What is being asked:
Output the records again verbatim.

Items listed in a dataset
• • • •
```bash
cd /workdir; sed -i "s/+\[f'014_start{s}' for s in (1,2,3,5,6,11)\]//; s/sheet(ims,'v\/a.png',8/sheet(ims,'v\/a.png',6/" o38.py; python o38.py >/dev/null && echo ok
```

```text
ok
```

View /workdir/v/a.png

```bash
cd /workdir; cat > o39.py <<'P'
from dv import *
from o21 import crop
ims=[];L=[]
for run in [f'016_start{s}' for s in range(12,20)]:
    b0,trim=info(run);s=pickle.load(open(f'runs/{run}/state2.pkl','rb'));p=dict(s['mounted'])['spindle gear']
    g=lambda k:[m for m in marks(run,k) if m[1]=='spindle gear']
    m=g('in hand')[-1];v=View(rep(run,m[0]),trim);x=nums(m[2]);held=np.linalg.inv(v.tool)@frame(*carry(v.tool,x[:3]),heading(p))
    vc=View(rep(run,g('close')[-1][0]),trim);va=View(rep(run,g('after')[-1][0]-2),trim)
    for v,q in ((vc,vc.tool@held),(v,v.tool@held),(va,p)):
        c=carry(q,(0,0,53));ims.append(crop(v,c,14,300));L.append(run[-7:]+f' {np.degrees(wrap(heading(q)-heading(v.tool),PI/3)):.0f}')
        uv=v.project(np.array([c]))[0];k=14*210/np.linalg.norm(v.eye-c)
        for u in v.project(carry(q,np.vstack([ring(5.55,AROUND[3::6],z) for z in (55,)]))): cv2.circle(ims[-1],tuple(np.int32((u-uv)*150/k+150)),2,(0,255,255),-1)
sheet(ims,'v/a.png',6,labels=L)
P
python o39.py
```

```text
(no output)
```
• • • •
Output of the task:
```bash
cd /workdir; sed -i "s/+\[f'014_start{s}' for s in (1,2,3,5,6,11)\]//; s/sheet(ims,'v\/a.png',8/sheet(ims,'v\/a.png',6/" o38.py; python o38.py >/dev/null && echo ok
```

```text
ok
```

View /workdir/v/a.png

```bash
cd /workdir; cat > o39.py <<'P'
from dv import *
from o21 import crop
ims=[];L=[]
for run in [f'016_start{s}' for s in range(12,20)]:
    b0,trim=info(run);s=pickle.load(open(f'runs/{run}/state2.pkl','rb'));p=dict(s['mounted'])['spindle gear']
    g=lambda k:[m for m in marks(run,k) if m[1]=='spindle gear']
    m=g('in hand')[-1];v=View(rep(run,m[0]),trim);x=nums(m[2]);held=np.linalg.inv(v.tool)@frame(*carry(v.tool,x[:3]),heading(p))
    vc=View(rep(run,g('close')[-1][0]),trim);va=View(rep(run,g('after')[-1][0]-2),trim)
    for v,q in ((vc,vc.tool@held),(v,v.tool@held),(va,p)):
        c=carry(q,(0,0,53));ims.append(crop(v,c,14,300));L.append(run[-7:]+f' {np.degrees(wrap(heading(q)-heading(v.tool),PI/3)):.0f}')
        uv=v.project(np.array([c]))[0];k=14*210/np.linalg.norm(v.eye-c)
        for u in v.project(carry(q,np.vstack([ring(5.55,AROUND[3::6],z) for z in (55,)]))): cv2.circle(ims[-1],tuple(np.int32((u-uv)*150/k+150)),2,(0,255,255),-1)
sheet(ims,'v/a.png',6,labels=L)
P
python o39.py
```

```text
(no output)
```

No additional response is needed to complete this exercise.